Below, John Owen provides 12 arguments in support of the Doctrine of Providential Preservation:
We add, that the whole Scripture, entire as given out from God, without any loss, is preserved in the copies of the originals yet remaining; what varieties there are among the copies themselves shall be afterward declared. In them all, we say, is every letter and tittle of the word. These copies, we say, are the rule, standard, and touchstone of all translations, ancient or modern, by which they are in all things to be examined, tried, corrected, amended; and themselves only by themselves. Translations contain the word of God, and are the word of God, perfectly or imperfectly, according as they express the words, sense, and meaning of those originals. To advance any, all translations concurring, into an equality with the originals, — so to set them by it as to set them up with it on even terms, — much more to propose and use them as means of castigating, amending, altering any thing in them, gathering various lections by them, is to set up an altar of our own by the altar of God, and to make equal the wisdom, care, skill, and diligence of men, with the wisdom, care, and providence of God himself. It is a foolish conjecture of Morinus, from some words of Epiphanius, that Origen in his Octapla placed the translation of the LXX. in the midst, to be the rule of all the rest, even of the Hebrew itself, that was to be regulated and amended by it: “Media igitur omnium catholica editio collocata erat, ut ad cam Hebraea caeteraeque editiones exigerentur et emendarentur,” Exercit. lib. 1, cap. 3, p. 15. The truth is, he placed the Hebrew, in Hebrew characters, in the first place, as the rule and standard of all the rest; the same in Greek characters in the next place; then that of Aquila; then that of Symmachus; after which, in the fifth place, followed that of the LXX., mixed with that of Theodotion.

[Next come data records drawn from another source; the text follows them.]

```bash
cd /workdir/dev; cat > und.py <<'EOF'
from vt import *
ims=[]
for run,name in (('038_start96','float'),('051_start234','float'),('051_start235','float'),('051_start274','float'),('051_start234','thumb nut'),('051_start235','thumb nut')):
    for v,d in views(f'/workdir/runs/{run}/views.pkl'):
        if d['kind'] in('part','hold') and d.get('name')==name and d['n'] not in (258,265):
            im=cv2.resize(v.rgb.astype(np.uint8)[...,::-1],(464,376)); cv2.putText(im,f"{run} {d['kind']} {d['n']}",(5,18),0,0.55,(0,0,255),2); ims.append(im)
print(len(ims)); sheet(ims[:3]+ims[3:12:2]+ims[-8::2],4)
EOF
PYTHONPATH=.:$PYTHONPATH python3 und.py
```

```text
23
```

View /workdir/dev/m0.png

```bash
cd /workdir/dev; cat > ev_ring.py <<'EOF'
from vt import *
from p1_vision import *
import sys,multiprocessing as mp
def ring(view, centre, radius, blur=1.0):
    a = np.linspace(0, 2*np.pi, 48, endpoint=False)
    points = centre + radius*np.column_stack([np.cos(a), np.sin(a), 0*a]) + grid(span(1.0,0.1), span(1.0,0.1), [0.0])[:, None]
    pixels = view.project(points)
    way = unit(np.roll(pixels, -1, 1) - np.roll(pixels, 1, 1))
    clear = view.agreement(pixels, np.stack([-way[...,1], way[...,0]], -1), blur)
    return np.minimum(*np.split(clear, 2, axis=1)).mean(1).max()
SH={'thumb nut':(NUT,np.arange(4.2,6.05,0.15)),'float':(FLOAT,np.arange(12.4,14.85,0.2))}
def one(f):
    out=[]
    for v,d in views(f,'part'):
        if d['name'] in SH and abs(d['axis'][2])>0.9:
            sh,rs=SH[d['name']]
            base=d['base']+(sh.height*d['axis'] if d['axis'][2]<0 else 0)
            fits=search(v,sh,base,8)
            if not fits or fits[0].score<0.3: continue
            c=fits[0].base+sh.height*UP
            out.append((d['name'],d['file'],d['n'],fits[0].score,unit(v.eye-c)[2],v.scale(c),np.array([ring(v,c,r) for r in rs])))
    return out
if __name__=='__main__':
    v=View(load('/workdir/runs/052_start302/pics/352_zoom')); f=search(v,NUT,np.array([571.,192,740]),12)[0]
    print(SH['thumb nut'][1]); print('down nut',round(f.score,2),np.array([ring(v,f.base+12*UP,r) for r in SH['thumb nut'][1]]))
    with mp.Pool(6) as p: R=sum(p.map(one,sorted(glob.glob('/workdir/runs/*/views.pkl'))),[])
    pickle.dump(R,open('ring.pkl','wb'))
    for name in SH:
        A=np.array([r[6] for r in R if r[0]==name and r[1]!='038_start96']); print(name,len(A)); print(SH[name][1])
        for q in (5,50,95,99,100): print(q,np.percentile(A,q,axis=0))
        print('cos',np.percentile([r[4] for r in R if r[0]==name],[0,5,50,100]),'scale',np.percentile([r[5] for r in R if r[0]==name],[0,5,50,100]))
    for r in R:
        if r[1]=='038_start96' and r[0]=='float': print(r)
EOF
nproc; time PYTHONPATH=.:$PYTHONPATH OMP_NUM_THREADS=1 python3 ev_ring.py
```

The various arguments giving evidence to this truth that might be produced are too many for me now to insist upon, and would take up more room than is allotted to the whole discourse, should I handle them at large, and according to the merit of this cause.

  1. The providence of God in taking care of his word, which he hath magnified above all his name, as the most glorious product of his wisdom and goodness, his great concernment in this word answering his promise to this purpose;
  2. The religious care of the church (I speak not of the Romish synagogue) to whom these oracles of God were committed;
  3. The care of the first writers in giving out authentic copies of what they had received from God unto many, which might be rules to the first transcribers;
  4. The multiplying copies to such a number that it was impossible any should corrupt them all, wilfully or by negligence;
  5. The preservation of the authentic copies, first in the Jewish synagogues, then in the Christian assemblies, with reverence and diligence;
  6. The daily reading and studying of the word by all sorts of persons, ever since its first writing, rendering every alteration liable to immediate observation and discovery, and that all over the world; with,
  7. The consideration of the many millions that looked on every letter and tittle in this book as their inheritance, which for the whole world they would not be deprived of: and in particular, for the Old Testament (now most questioned),
  8. The care of Ezra and his companions, the men of the great synagogue, in restoring the Scripture to its purity when it had met with the greatest trial that it ever underwent in this world, considering the paucity of the copies then extant;
  9. The care of the Masoretes from his days and downward, to keep perfect and give an account of every syllable in the Scripture, — of which see Buxtorfius, Com. Mas.;
  10. The constant consent of all copies in the world, so that, as sundry learned men have observed, there is not in the whole Mishna, Gemara, or either Talmud, any one place of Scripture found otherwise read than as it is now in our copies;
  11. The security we have that no mistakes were voluntarily or negligently brought into the text before the coming of our Savior, who was to declare all things, in that he not once reproves the Jews on that account, when yet for their false glosses on the word he spares them not;
  12. Afterward the watchfulness which the two nations of Jews and Christians had always one upon another, — with sundry things of the like importance, might to this purpose be insisted on. But of these things I shall speak again, if occasion be offered.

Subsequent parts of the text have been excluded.